What is the appropriate length of time to conduct biomonitoring to assess continued exposure? For susceptible populations, should biomonitoring occur beyond the time period for nonsusceptible populations?

The work group reiterates that both the frequency of biomonitoring and duration of biomonitoring should be based on field data rather than simply theoretic considerations. The environmental sampling data collected to date, when plotted against time since application, appear to show a long environmental half-life (227 days). Available data should be examined to see if similar temporal associations exist using urinary PNP as a measure of exposure, and how declines in urinary PNP relate to natural or clean-up related declines in indoor MP contamination. The current proposal to monitor at least 1 year appears to be a reasonable minimum. Longer biomonitoring may be required if accumulating data indicate the potential for the biomonitoring schedule to miss overexposure situations even after 1 year of followup. The estimates of variability that will be provided by the 7-day study will also help to address this issue .

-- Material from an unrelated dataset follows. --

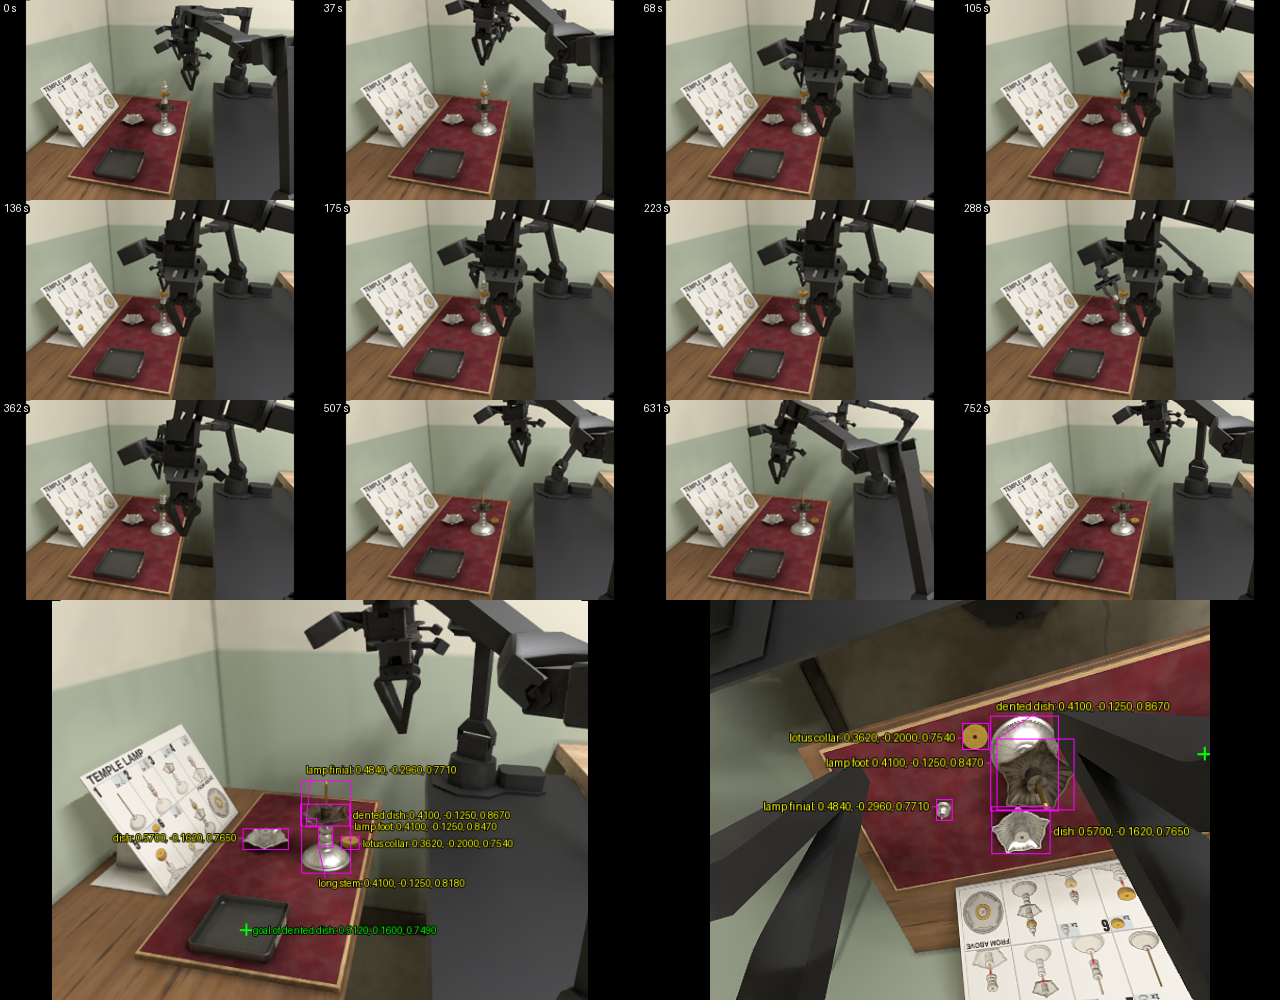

Another important scheduling issue regarding the biomonitoring program is the frequency of sampling. If the 7-day study indicates high variability among spot urinary PNP samples, then the frequency of sampling may need to be increased. If more frequent urinary PNP samples need to be taken, it is preferable to weight these earlier in the course of biomonitoring to minimize continuing exposures due to misclassification errors. Finally, the work group concurs with the concept that high-risk populations may require more intensive biomonitoring (longer and perhaps more frequent); again, these decisions should be based on the considerable amount of data that is being accumulated.